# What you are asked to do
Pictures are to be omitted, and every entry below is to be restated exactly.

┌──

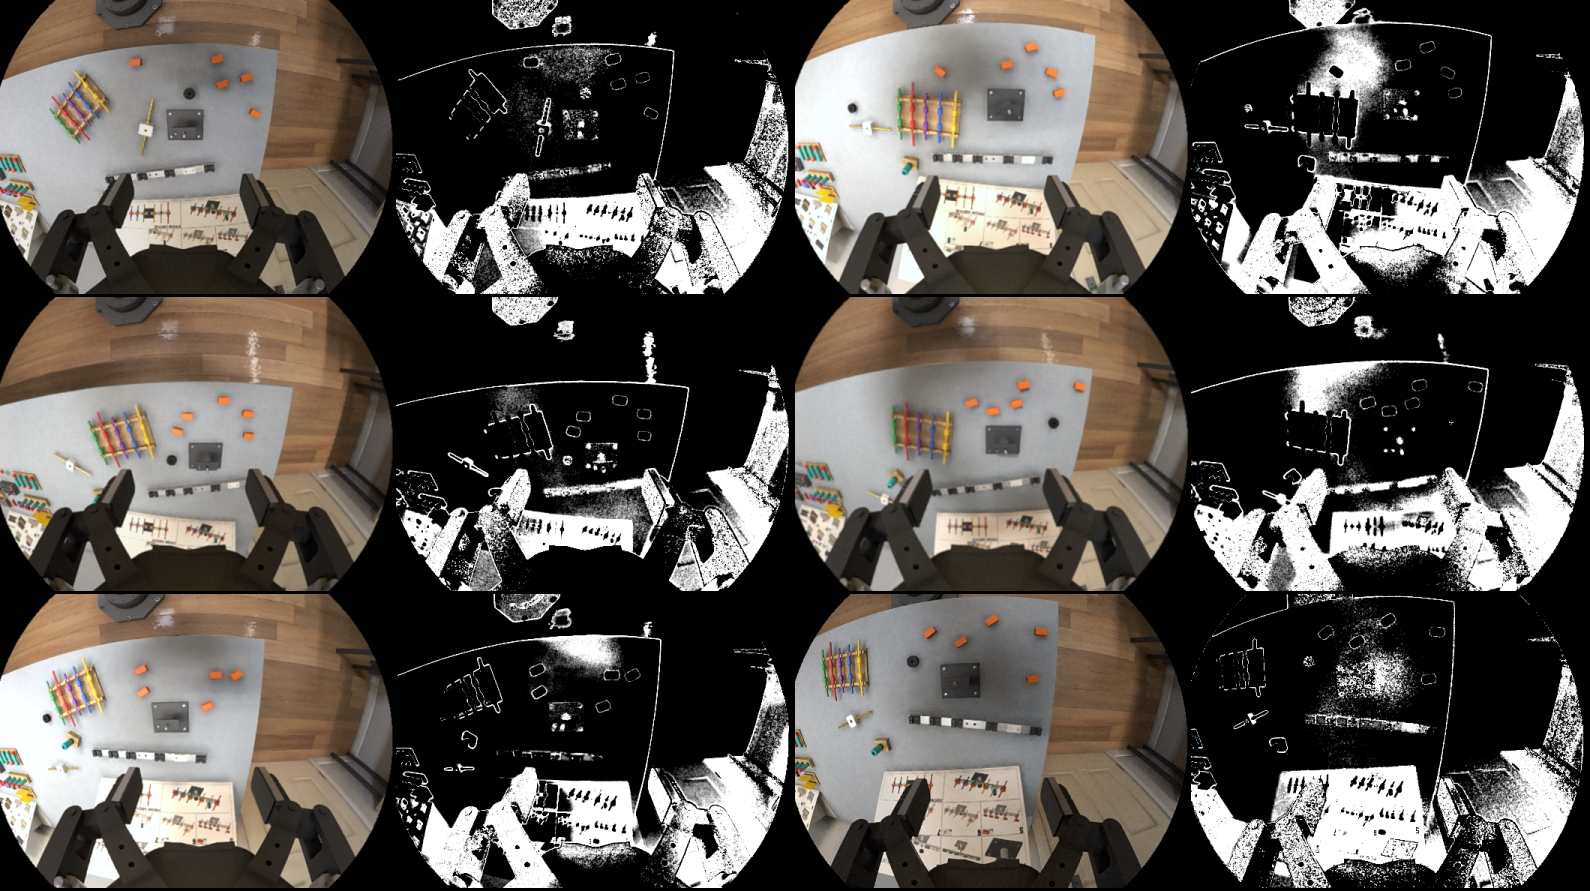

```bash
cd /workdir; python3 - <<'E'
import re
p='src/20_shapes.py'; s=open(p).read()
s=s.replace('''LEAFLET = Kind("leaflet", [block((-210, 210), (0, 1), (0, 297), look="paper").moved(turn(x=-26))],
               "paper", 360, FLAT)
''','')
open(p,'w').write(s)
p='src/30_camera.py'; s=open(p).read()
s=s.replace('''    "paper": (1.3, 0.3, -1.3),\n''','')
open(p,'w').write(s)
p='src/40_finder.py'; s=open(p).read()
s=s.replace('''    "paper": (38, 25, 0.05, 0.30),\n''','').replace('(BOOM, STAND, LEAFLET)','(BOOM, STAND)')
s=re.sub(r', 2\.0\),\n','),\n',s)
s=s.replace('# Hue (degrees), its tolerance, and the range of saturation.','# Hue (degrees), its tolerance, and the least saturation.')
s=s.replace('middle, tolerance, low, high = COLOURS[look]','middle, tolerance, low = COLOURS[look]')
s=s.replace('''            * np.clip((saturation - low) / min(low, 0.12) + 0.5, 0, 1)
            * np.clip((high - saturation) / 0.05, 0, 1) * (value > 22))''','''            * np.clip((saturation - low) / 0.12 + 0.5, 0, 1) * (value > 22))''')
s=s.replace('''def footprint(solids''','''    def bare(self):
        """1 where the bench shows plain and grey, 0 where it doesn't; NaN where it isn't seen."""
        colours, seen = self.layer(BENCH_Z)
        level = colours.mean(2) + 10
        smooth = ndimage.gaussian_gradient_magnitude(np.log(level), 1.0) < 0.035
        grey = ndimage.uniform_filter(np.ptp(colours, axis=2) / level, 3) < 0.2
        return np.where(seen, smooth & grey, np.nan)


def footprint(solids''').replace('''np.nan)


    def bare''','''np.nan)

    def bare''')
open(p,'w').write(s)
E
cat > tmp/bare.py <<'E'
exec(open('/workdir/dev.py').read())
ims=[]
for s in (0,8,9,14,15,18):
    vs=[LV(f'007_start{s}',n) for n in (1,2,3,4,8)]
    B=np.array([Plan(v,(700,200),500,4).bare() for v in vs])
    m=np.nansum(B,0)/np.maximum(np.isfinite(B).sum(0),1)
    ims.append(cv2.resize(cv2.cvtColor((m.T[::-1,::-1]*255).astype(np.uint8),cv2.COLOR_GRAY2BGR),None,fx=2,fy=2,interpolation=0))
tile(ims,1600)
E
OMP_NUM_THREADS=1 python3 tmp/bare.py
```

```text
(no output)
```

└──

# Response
```bash
cd /workdir; python3 - <<'E'
import re
p='src/20_shapes.py'; s=open(p).read()
s=s.replace('''LEAFLET = Kind("leaflet", [block((-210, 210), (0, 1), (0, 297), look="paper").moved(turn(x=-26))],
               "paper", 360, FLAT)
''','')
open(p,'w').write(s)
p='src/30_camera.py'; s=open(p).read()
s=s.replace('''    "paper": (1.3, 0.3, -1.3),\n''','')
open(p,'w').write(s)
p='src/40_finder.py'; s=open(p).read()
s=s.replace('''    "paper": (38, 25, 0.05, 0.30),\n''','').replace('(BOOM, STAND, LEAFLET)','(BOOM, STAND)')
s=re.sub(r', 2\.0\),\n','),\n',s)
s=s.replace('# Hue (degrees), its tolerance, and the range of saturation.','# Hue (degrees), its tolerance, and the least saturation.')
s=s.replace('middle, tolerance, low, high = COLOURS[look]','middle, tolerance, low = COLOURS[look]')
s=s.replace('''            * np.clip((saturation - low) / min(low, 0.12) + 0.5, 0, 1)
            * np.clip((high - saturation) / 0.05, 0, 1) * (value > 22))''','''            * np.clip((saturation - low) / 0.12 + 0.5, 0, 1) * (value > 22))''')
s=s.replace('''def footprint(solids''','''    def bare(self):
        """1 where the bench shows plain and grey, 0 where it doesn't; NaN where it isn't seen."""
        colours, seen = self.layer(BENCH_Z)
        level = colours.mean(2) + 10
        smooth = ndimage.gaussian_gradient_magnitude(np.log(level), 1.0) < 0.035
        grey = ndimage.uniform_filter(np.ptp(colours, axis=2) / level, 3) < 0.2
        return np.where(seen, smooth & grey, np.nan)


def footprint(solids''').replace('''np.nan)


    def bare''','''np.nan)

    def bare''')
open(p,'w').write(s)
E
cat > tmp/bare.py <<'E'
exec(open('/workdir/dev.py').read())
ims=[]
for s in (0,8,9,14,15,18):
    vs=[LV(f'007_start{s}',n) for n in (1,2,3,4,8)]
    B=np.array([Plan(v,(700,200),500,4).bare() for v in vs])
    m=np.nansum(B,0)/np.maximum(np.isfinite(B).sum(0),1)
    ims.append(cv2.resize(cv2.cvtColor((m.T[::-1,::-1]*255).astype(np.uint8),cv2.COLOR_GRAY2BGR),None,fx=2,fy=2,interpolation=0))
tile(ims,1600)
E
OMP_NUM_THREADS=1 python3 tmp/bare.py
```

```text
(no output)
```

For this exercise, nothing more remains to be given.